Exercise Capacity and Recovery in Addison's Disease

The safety and scientific validity of this study is the responsibility of the study sponsor and investigators. Listing a study does not mean it has been evaluated by the U.S. Federal Government. Read our disclaimer for details. Identifier: NCT01657123
Recruitment Status : Unknown
Verified August 2012 by Smans, UMC Utrecht.
Recruitment status was:  Not yet recruiting
First Posted : August 3, 2012
Last Update Posted : August 3, 2012
Information provided by (Responsible Party):
Smans, UMC Utrecht

Brief Summary:
Exposure to stress alters the activity of the adrenomedullary, adrenocortical and sympathetic nervous system, depending on the type and intensity of the stressor. Physical exercise represents a stress condition influencing many systems in the body. Given a workload of at least 70-85% of Vo2max, exercise is a potent stimulus of the hypothalamic-pituitary-adrenal (HPA)-axis.
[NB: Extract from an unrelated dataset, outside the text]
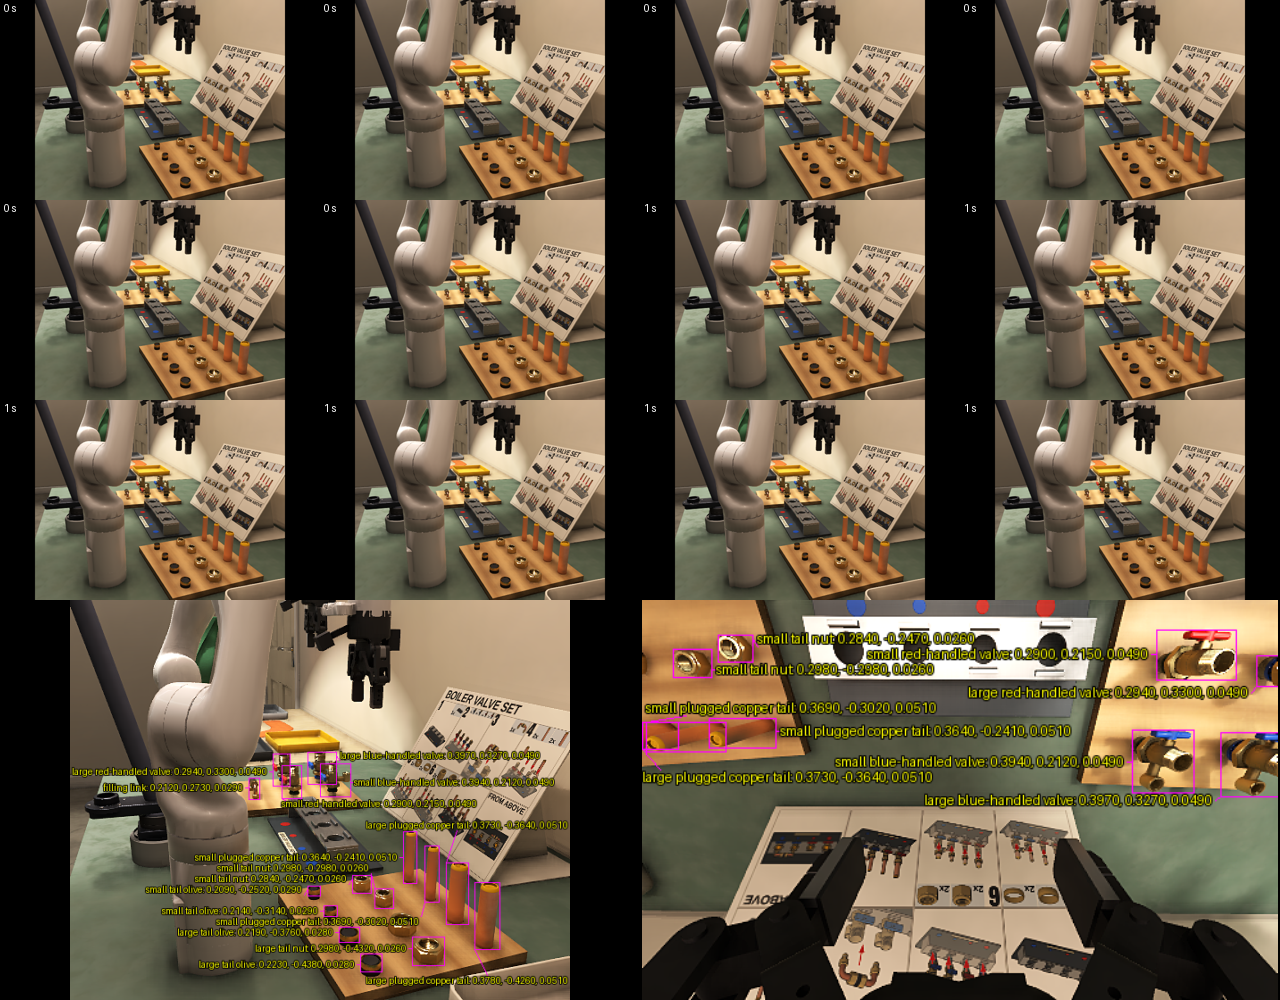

The increased endogenous cortisol secretion results in important metabolic and cardiovascular effects to maintain cellular and organ homeostasis. Patients with Addison's disease are not able to meet the increased demand of adrenal steroids in case of physical exercise, which may result in an impaired exercise capacity and a prolonged post-exercise recovery. We hypothesize that a hydrocortisone stress dose increases exercise capacity and improves post-exercise recovery in patients with Addison's disease.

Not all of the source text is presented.